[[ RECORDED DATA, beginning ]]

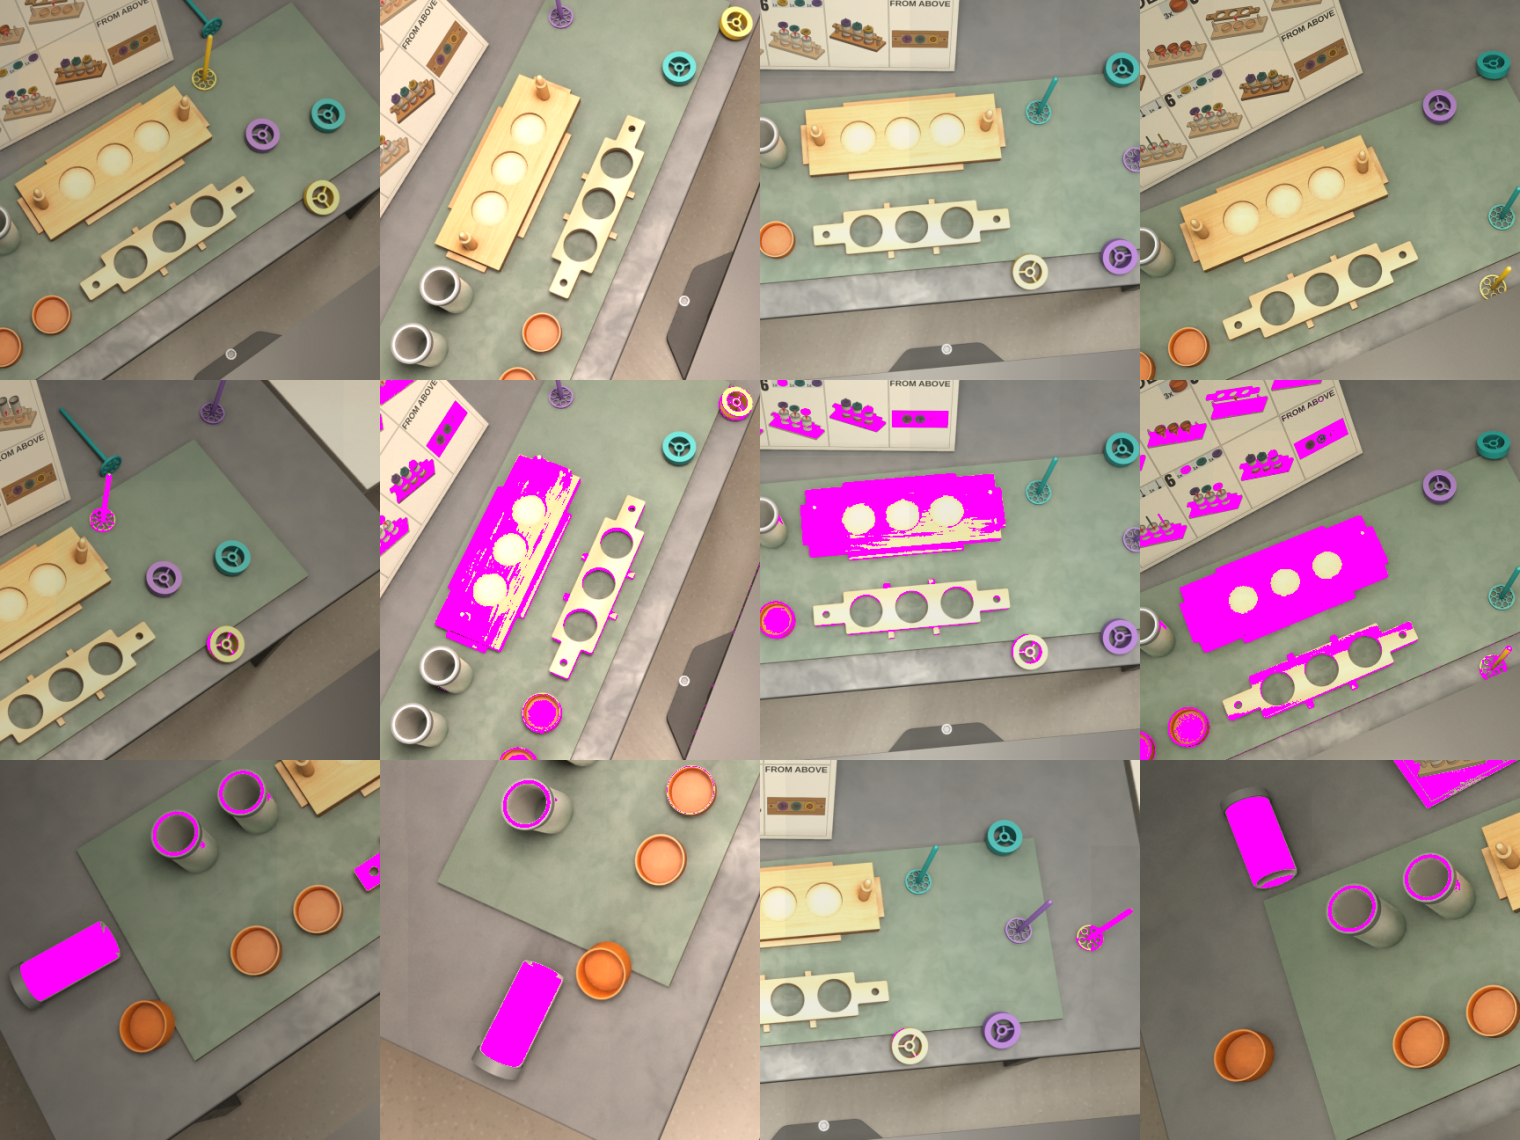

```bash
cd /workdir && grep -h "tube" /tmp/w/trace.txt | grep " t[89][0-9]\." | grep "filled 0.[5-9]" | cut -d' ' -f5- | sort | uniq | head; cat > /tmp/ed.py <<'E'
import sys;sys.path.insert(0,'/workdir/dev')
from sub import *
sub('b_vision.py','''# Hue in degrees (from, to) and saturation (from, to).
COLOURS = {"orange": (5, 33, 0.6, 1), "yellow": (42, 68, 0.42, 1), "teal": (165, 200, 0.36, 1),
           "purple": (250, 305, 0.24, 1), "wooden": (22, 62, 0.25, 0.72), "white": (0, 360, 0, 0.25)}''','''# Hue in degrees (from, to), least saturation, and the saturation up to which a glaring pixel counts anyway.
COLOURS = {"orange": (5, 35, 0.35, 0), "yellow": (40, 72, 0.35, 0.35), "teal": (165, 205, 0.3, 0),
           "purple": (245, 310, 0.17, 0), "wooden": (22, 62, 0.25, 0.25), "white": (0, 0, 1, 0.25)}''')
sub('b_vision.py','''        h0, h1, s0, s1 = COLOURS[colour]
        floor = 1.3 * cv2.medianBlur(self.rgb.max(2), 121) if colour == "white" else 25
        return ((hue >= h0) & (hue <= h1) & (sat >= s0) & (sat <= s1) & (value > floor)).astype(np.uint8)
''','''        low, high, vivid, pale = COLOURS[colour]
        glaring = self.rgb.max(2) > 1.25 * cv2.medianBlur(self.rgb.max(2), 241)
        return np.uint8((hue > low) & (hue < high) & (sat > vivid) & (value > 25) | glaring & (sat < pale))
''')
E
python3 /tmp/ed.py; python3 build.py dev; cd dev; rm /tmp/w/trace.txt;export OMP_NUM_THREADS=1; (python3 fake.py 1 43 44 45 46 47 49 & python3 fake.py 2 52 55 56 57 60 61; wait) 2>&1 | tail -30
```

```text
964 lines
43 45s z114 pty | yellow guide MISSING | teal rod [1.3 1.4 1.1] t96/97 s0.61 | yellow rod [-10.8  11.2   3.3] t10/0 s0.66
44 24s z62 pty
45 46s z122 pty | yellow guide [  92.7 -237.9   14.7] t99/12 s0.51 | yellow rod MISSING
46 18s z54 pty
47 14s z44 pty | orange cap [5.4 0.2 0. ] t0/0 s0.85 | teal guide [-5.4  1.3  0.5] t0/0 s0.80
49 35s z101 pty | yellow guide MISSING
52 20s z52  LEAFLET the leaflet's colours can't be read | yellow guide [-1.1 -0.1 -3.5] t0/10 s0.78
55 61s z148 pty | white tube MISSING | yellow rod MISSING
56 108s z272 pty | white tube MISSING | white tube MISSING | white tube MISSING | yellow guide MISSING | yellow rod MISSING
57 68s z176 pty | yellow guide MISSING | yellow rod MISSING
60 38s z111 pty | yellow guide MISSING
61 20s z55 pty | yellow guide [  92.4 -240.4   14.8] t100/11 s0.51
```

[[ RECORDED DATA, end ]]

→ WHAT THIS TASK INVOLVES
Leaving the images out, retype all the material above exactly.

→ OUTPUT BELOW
```bash
cd /workdir && grep -h "tube" /tmp/w/trace.txt | grep " t[89][0-9]\." | grep "filled 0.[5-9]" | cut -d' ' -f5- | sort | uniq | head; cat > /tmp/ed.py <<'E'
import sys;sys.path.insert(0,'/workdir/dev')
from sub import *
sub('b_vision.py','''# Hue in degrees (from, to) and saturation (from, to).
COLOURS = {"orange": (5, 33, 0.6, 1), "yellow": (42, 68, 0.42, 1), "teal": (165, 200, 0.36, 1),
           "purple": (250, 305, 0.24, 1), "wooden": (22, 62, 0.25, 0.72), "white": (0, 360, 0, 0.25)}''','''# Hue in degrees (from, to), least saturation, and the saturation up to which a glaring pixel counts anyway.
COLOURS = {"orange": (5, 35, 0.35, 0), "yellow": (40, 72, 0.35, 0.35), "teal": (165, 205, 0.3, 0),
           "purple": (245, 310, 0.17, 0), "wooden": (22, 62, 0.25, 0.25), "white": (0, 0, 1, 0.25)}''')
sub('b_vision.py','''        h0, h1, s0, s1 = COLOURS[colour]
        floor = 1.3 * cv2.medianBlur(self.rgb.max(2), 121) if colour == "white" else 25
        return ((hue >= h0) & (hue <= h1) & (sat >= s0) & (sat <= s1) & (value > floor)).astype(np.uint8)
''','''        low, high, vivid, pale = COLOURS[colour]
        glaring = self.rgb.max(2) > 1.25 * cv2.medianBlur(self.rgb.max(2), 241)
        return np.uint8((hue > low) & (hue < high) & (sat > vivid) & (value > 25) | glaring & (sat < pale))
''')
E
python3 /tmp/ed.py; python3 build.py dev; cd dev; rm /tmp/w/trace.txt;export OMP_NUM_THREADS=1; (python3 fake.py 1 43 44 45 46 47 49 & python3 fake.py 2 52 55 56 57 60 61; wait) 2>&1 | tail -30
```

```text
964 lines
43 45s z114 pty | yellow guide MISSING | teal rod [1.3 1.4 1.1] t96/97 s0.61 | yellow rod [-10.8  11.2   3.3] t10/0 s0.66
44 24s z62 pty
45 46s z122 pty | yellow guide [  92.7 -237.9   14.7] t99/12 s0.51 | yellow rod MISSING
46 18s z54 pty
47 14s z44 pty | orange cap [5.4 0.2 0. ] t0/0 s0.85 | teal guide [-5.4  1.3  0.5] t0/0 s0.80
49 35s z101 pty | yellow guide MISSING
52 20s z52  LEAFLET the leaflet's colours can't be read | yellow guide [-1.1 -0.1 -3.5] t0/10 s0.78
55 61s z148 pty | white tube MISSING | yellow rod MISSING
56 108s z272 pty | white tube MISSING | white tube MISSING | white tube MISSING | yellow guide MISSING | yellow rod MISSING
57 68s z176 pty | yellow guide MISSING | yellow rod MISSING
60 38s z111 pty | yellow guide MISSING
61 20s z55 pty | yellow guide [  92.4 -240.4   14.8] t100/11 s0.51
```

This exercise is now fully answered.